The inspection apparatus according to claim 1, wherein the excitation power supply for supplying excitation power to the electromagnet, the container detection sensor for detecting the container located below the electromagnet, and the quality for determining the quality of the container to be inspected. The storage device storing the determination data and the excitation power supply to supply power to the electromagnet according to the detection signal from the container detection sensor, the vibration of the material of the container excited by the vibration of the plug by the electromagnetic wave An analyzer for receiving sound through the microphone;
The analysis device is based on frequency characteristics and power intensity of vibration sound of a container material appearing after disappearance of a standing wave formed in an inner space of the container after lapse of a damping time of vibration of a plug from electromagnetic impact of the electromagnet. By calculating the power intensity area value of the vibration noise of the container material in a plurality of frequency regions, and comparing the power intensity area value with the quality determination data stored in the storage device. An inspection apparatus characterized by determining.

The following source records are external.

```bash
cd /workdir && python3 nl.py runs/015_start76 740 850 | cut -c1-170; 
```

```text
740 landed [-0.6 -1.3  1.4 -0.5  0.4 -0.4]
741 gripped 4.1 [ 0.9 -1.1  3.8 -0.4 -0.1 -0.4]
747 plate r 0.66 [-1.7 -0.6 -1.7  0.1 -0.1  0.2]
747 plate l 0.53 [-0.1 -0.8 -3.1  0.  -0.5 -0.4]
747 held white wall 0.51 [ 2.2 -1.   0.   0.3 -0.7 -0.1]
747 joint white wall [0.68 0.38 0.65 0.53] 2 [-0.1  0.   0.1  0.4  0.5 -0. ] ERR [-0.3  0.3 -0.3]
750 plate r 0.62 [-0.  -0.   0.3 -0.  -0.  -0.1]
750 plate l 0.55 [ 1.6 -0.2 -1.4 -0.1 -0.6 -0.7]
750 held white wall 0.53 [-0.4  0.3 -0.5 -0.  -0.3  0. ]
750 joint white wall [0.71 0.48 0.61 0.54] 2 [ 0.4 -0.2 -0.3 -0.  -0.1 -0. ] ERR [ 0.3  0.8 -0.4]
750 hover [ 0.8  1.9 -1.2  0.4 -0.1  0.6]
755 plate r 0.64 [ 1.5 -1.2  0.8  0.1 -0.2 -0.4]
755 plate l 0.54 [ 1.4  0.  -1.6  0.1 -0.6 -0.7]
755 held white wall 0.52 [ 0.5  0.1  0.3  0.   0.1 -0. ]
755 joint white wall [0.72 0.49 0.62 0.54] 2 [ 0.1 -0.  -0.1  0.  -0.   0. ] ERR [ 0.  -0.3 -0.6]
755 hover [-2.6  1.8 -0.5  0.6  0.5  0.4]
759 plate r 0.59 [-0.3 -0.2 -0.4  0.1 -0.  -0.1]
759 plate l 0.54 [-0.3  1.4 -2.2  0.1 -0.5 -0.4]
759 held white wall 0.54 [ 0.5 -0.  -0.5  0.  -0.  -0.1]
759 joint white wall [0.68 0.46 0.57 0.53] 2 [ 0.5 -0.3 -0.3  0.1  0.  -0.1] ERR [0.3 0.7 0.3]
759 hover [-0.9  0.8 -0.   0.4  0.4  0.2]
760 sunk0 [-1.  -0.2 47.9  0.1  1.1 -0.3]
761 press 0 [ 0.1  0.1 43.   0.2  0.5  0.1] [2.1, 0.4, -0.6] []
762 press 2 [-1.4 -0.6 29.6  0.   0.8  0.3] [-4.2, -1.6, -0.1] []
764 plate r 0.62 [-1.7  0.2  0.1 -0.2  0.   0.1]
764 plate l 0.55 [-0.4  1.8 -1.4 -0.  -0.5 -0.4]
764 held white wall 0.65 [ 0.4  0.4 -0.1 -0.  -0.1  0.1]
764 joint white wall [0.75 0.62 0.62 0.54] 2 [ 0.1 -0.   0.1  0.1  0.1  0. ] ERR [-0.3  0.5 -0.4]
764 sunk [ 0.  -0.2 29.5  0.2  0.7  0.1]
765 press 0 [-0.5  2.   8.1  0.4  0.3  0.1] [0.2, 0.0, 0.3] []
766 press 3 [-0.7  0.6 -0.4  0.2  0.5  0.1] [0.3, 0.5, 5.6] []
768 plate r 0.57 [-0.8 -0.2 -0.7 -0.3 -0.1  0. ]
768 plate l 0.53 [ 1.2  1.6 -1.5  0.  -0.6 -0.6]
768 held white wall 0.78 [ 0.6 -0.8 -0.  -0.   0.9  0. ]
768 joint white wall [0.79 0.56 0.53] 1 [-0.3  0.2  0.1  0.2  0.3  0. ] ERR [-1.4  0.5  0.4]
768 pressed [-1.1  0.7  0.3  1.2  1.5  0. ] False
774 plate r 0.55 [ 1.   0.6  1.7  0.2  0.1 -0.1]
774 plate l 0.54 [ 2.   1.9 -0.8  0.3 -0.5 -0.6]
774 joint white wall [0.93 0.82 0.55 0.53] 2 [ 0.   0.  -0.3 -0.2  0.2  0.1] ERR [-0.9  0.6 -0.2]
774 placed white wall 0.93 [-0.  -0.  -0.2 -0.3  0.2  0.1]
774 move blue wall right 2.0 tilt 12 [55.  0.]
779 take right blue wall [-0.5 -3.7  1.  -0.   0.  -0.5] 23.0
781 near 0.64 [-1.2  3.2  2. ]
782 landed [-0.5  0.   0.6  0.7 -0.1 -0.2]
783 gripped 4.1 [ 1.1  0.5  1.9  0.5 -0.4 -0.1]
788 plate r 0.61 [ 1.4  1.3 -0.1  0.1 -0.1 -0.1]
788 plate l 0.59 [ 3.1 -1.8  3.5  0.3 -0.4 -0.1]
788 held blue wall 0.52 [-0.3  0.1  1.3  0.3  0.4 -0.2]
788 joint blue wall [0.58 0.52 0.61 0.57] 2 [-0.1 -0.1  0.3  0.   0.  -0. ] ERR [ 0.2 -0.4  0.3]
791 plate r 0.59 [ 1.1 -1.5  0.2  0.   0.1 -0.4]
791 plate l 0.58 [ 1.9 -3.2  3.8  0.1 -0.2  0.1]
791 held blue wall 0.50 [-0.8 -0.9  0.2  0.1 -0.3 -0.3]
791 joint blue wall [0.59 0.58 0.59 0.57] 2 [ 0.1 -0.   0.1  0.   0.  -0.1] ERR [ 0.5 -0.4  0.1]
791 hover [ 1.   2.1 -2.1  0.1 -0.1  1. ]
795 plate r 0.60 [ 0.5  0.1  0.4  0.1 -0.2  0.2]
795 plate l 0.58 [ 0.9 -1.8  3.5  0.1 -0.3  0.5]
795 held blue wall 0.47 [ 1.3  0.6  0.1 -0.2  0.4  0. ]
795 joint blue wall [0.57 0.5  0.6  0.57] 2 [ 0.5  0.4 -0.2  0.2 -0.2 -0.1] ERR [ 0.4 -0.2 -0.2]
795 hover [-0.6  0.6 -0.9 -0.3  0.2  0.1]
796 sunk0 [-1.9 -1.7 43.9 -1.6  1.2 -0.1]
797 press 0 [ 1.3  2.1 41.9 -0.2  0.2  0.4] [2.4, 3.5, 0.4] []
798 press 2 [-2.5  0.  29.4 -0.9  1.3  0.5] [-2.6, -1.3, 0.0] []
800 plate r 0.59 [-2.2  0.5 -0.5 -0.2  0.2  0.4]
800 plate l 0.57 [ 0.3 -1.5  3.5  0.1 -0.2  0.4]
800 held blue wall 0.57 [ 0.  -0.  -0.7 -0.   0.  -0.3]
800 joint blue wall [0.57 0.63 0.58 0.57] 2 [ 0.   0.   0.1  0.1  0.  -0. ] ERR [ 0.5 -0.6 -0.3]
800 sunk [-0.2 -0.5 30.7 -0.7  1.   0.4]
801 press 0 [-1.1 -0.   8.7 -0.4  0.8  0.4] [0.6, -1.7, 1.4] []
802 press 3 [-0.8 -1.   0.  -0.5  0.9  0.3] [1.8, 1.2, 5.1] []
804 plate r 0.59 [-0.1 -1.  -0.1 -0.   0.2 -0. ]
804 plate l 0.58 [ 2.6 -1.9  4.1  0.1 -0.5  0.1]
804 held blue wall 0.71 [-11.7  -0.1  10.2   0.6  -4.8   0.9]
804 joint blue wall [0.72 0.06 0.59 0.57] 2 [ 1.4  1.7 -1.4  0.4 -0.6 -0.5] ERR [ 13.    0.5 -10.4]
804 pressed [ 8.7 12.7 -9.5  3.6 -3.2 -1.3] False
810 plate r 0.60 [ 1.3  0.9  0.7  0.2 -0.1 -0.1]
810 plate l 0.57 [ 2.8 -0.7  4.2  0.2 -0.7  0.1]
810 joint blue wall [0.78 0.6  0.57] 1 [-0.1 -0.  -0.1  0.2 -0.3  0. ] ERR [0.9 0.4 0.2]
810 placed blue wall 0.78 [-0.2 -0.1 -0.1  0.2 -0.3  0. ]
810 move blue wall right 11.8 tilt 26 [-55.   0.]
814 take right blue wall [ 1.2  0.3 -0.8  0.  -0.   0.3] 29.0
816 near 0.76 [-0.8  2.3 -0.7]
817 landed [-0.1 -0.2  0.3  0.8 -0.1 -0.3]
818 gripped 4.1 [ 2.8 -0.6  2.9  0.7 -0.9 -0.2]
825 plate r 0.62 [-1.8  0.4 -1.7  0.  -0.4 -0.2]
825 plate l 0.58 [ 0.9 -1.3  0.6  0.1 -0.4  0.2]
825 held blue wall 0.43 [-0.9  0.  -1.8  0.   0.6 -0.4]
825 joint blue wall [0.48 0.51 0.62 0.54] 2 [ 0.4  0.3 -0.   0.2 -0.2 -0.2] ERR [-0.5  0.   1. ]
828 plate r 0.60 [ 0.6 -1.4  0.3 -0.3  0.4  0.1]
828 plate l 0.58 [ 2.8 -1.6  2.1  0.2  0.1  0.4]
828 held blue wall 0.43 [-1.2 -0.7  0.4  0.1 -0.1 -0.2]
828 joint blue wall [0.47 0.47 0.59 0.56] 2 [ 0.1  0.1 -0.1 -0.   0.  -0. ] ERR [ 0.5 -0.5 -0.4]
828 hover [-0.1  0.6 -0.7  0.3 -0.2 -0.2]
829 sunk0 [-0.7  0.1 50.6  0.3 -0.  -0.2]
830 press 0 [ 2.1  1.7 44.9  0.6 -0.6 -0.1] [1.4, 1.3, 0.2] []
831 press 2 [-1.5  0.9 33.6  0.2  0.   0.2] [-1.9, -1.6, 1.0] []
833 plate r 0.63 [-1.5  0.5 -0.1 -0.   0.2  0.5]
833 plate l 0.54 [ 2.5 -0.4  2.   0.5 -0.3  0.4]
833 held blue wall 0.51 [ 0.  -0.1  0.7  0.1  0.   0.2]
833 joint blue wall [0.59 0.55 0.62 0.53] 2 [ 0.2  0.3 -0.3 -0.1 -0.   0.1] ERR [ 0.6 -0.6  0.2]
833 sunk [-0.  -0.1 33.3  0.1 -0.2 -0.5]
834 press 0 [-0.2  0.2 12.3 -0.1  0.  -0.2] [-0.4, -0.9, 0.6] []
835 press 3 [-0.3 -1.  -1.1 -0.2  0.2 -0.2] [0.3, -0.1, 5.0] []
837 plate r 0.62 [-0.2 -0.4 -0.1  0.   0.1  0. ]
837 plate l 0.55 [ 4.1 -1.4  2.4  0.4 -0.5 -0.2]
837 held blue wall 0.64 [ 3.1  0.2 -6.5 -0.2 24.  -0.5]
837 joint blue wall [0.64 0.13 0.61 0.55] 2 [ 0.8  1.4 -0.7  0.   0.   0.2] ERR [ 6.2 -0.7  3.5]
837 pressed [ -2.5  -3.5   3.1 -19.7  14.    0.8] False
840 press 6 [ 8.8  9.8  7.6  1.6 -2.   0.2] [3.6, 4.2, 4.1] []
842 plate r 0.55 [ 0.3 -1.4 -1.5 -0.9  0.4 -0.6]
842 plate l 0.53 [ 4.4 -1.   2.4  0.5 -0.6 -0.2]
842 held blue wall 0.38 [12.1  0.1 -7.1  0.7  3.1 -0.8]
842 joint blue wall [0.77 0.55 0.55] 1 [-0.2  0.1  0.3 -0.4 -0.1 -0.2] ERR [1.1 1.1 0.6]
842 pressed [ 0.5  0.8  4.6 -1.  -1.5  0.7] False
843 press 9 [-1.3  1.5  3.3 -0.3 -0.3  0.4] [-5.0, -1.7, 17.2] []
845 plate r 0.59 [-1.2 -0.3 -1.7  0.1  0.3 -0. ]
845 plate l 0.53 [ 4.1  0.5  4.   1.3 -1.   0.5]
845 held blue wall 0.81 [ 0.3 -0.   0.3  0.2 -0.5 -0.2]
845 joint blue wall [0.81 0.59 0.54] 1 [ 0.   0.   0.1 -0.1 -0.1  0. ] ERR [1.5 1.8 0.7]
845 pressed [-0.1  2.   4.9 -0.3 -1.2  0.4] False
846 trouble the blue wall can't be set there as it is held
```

The storage device stores power intensity area values of a plurality of types of defective container as the quality determination data, and the analysis device compares the power intensity area of the container with the power intensity area value of the defective container. 3. The inspection apparatus according to claim 2, wherein the defective portion of the container is determined when the two coincide with each other.
The inspection apparatus according to claim 2 or 3, wherein the analysis device Fourier-transforms a calculation result obtained by multiplying a sounding signal of vibration sound of the container by a Hanning window function.